Afghanistan, Abschiebungen und wir, Falter Maily 5.8.2021

Der Europäische Gerichtshof für Menschenrechte in Straßburg hat diese Woche die Abschiebung eines Flüchtlings aus Österreich nach Afghanistan gestoppt. Es handelt sich um einen höchst seltenen Eingriff in einen laufenden polizeilichen Vorgang. Die Abschiebung war für 3. August geplant. Die österreichische Regierung wird von den Richtern aufgefordert, die wachsende Bürgerkriegsgefahr in Afghanistan zu berücksichtigen. Damit fahren die Richter dem österreichischen Innenminister frontal in die Parade. Nehammer von der ÖVP will mehr Abschiebungen, obwohl er weiß, dass sich die Situation in Afghanistan jeden Tag verschlechtert. Die grüne Justizministerin musste sich vom Koalitionspartner einiges anhören, weil sie die Abschiebungspraxis evaluieren will. Finnland und andere skandinavische EU-Staaten haben längst aufgehört, Flüchtlinge in das Land am Hindukusch zu transportieren.

Die Nachrichten aus Afghanistan haben etwas Unwirkliches. Jeden Tag wird eine neue Provinzhauptstadt angegriffen. Vorgestern gab es in der Hauptstadt Kabul einen spektakulären Anschlag gegen den Verteidigungsminister. Die islamistischen Taliban kontrollieren das halbe Land. In Kabul, einer 4-Millionen-Metropole, stehen die Menschen Schlange um einen Pass zur Ausreise zu ergattern. Die Hauptstadt könnte von den Extremisten überrannt werden, vermuten Experten, so wie Saigon vom Vietkong am Ende des Vietnamkrieges. Die Weltmacht Amerika sieht zu, wie eine verheerende Niederlage immer wahrscheinlicher wird.

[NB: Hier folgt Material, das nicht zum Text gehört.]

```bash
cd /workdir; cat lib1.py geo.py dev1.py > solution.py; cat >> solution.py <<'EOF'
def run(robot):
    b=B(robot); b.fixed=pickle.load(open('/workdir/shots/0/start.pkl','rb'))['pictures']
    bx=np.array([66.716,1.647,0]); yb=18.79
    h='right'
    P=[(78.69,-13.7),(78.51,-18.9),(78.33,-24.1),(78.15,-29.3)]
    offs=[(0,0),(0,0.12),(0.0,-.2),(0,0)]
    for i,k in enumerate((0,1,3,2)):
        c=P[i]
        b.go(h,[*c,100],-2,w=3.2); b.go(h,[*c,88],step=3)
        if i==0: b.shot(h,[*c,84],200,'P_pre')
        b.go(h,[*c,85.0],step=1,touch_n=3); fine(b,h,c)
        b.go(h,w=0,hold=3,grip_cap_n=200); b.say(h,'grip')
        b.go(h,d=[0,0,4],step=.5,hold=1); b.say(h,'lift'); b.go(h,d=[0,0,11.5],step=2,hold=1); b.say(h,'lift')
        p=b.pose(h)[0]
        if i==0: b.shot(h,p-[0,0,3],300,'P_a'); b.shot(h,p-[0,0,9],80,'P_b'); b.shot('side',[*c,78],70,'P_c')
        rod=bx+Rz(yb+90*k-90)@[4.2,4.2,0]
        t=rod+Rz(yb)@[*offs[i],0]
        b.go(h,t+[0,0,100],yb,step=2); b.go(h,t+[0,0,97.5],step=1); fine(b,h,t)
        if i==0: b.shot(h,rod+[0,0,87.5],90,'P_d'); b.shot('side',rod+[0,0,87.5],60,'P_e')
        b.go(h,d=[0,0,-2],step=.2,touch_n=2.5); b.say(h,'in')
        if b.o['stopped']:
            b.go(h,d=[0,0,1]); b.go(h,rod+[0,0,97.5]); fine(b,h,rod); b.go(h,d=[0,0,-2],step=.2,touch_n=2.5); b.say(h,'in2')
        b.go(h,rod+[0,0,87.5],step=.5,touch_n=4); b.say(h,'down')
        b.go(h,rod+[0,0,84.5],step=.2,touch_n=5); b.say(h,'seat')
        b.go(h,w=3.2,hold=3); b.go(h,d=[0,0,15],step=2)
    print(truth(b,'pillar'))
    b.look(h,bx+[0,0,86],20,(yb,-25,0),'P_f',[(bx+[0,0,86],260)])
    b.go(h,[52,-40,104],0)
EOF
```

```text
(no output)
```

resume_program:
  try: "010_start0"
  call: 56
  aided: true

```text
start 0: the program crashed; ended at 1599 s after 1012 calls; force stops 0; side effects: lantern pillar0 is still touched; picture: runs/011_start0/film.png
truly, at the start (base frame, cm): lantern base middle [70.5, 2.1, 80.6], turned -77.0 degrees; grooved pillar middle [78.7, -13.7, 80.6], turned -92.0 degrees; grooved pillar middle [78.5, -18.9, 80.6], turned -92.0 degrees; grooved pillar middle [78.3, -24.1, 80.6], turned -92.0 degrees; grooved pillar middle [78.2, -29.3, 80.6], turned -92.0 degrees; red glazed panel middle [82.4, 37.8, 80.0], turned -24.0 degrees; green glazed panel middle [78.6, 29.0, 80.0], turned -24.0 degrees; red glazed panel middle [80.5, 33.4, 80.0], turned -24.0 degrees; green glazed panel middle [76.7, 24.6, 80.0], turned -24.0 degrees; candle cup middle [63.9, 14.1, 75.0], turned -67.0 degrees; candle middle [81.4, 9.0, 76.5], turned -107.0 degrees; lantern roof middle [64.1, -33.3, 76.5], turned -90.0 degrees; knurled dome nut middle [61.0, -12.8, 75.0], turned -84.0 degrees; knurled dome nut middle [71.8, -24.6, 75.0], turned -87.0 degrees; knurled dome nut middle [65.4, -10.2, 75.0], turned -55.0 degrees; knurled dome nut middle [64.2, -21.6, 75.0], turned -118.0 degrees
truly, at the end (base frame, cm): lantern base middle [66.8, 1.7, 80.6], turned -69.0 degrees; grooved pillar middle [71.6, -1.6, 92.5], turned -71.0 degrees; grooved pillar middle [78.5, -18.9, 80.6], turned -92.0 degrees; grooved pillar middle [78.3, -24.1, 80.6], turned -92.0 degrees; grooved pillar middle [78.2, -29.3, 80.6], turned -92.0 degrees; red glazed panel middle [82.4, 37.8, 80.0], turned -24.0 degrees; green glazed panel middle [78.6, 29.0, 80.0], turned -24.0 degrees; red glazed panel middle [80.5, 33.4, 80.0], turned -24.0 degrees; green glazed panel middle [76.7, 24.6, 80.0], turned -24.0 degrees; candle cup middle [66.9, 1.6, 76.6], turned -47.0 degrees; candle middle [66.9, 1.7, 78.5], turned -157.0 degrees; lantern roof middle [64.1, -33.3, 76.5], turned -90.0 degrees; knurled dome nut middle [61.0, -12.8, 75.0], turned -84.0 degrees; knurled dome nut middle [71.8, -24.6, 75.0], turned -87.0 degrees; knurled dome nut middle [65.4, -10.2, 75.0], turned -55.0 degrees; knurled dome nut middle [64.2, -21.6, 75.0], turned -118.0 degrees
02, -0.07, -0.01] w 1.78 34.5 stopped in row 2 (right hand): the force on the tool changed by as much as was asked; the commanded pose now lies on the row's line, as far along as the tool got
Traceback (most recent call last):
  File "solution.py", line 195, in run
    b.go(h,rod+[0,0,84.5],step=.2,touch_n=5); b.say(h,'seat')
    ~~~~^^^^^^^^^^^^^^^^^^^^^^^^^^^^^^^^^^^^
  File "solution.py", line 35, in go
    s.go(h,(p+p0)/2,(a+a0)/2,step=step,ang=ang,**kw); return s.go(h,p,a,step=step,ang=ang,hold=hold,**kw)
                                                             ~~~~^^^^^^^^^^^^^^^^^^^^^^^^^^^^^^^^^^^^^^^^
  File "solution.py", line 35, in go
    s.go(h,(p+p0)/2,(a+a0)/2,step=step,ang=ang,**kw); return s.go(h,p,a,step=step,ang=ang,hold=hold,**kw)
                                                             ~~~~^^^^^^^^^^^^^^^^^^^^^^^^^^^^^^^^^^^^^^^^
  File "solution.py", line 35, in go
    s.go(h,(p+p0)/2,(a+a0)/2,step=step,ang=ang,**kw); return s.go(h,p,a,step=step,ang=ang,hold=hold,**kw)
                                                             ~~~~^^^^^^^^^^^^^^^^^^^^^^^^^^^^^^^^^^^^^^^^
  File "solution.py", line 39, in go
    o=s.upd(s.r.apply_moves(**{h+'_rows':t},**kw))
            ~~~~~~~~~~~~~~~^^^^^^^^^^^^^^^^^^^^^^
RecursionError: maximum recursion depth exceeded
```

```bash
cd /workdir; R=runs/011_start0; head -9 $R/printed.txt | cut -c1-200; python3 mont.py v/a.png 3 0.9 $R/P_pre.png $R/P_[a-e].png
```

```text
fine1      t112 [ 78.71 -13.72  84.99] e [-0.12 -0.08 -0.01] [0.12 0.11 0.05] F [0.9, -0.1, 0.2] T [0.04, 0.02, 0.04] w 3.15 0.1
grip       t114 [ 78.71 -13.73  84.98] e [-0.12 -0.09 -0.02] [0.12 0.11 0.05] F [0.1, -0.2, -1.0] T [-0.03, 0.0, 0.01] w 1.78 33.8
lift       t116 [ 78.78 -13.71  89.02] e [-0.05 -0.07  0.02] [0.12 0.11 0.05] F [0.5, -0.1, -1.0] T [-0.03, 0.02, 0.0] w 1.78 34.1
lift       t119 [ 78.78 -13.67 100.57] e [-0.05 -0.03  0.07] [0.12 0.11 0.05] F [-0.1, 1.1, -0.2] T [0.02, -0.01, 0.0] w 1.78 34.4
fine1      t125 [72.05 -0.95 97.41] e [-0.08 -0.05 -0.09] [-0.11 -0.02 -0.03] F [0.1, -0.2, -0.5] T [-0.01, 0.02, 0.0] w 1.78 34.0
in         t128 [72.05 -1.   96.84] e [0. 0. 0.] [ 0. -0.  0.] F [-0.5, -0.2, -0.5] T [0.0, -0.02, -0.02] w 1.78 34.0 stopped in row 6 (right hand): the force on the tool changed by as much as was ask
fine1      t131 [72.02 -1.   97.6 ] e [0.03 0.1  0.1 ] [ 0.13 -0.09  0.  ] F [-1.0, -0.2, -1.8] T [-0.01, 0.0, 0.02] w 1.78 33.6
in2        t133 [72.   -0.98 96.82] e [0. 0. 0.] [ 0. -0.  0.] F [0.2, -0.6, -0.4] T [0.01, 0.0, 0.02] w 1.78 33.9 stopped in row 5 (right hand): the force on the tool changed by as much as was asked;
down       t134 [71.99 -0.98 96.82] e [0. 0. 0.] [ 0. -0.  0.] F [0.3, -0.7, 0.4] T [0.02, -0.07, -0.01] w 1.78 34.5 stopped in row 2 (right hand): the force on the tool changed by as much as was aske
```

Afghanische Freunde haben Zweifel, ob von den aktuellen Hiobsbotschaften wirklich auf den unmittelbaren Zusammenbruch der pro-westlichen Regierung zu schließen ist. Die Taliban werden vom pakistanischen Geheimdienst unterstützt und haben ihre wichtigste Basis im Mehrheitsvolk der Paschtunen. Die Stammesmilizen der kleineren Volksgruppen wollen sich zusammenschließen, um Widerstand zu leisten. Die afghanischen Streitkräfte sind von den Amerikanern trainiert und bewaffnet. Aber ihr Selbstvertrauen schwindet. Kaum ziehen sich bei einem Gefecht die Elitetruppen aus Kabul wieder zurück, kapituliert das lokale Militär.

Nach dem Abzug der sowjetischen Truppen 1989 konnte sich der pro-sowjetische Machthaber Najibullah noch zweieinhalb Jahre halten, bis Jelzin ihm den Geldhahn zudrehte. Die Taliban zerrten den Mann in Kabul aus der UNO-Mission, folterten ihn zu Tode und hängten seinen Leichnam auf einen Laternenpfahl. Ob Präsident Aschraf Ghani, ein ehemaliger Weltbankfunktionär, so lange aushalten wird, wagt niemand zu sagen.

Die Lage ist so dramatisch, dass die USA begonnen haben, ehemalige afghanische Mitarbeiter mit ihren Familien aufzunehmen. Bei einer Machtübernahme der Taliban wäre ihr Leben bedroht. In Deutschland gibt es zumindest eine Diskussion, ob nicht auch die Deutschen Köche, Fahrer und Übersetzer aufnehmen sollten, die jahrelang mit der Bundeswehr zusammen gearbeitet haben.

Und Österreich? Auch das österreichische Bundesheer war mit einige Offizieren am westlichen Militäreinsatz in Afghanistan beteiligt. Hatten die Österreicher in Kabul keine lokalen Helfer? Im Verteidigungsministerium sagt man: nein. Die Österreicher seien immer nur in der zentralen Kommandozentrale im Einsatz gewesen und hätten von Afghanistan selbst so gut wie nichts gesehen. Mag sein. Aber waren die westlichen Militärbasen nicht ihrerseits auf ortskundige Mitarbeiter angewiesen? Sollte nicht auch Österreich für Afghanen, die mit den westlichen Militärs zusammen gearbeitet haben, die Türen öffnen? Militärische Ehre und so, fragt man?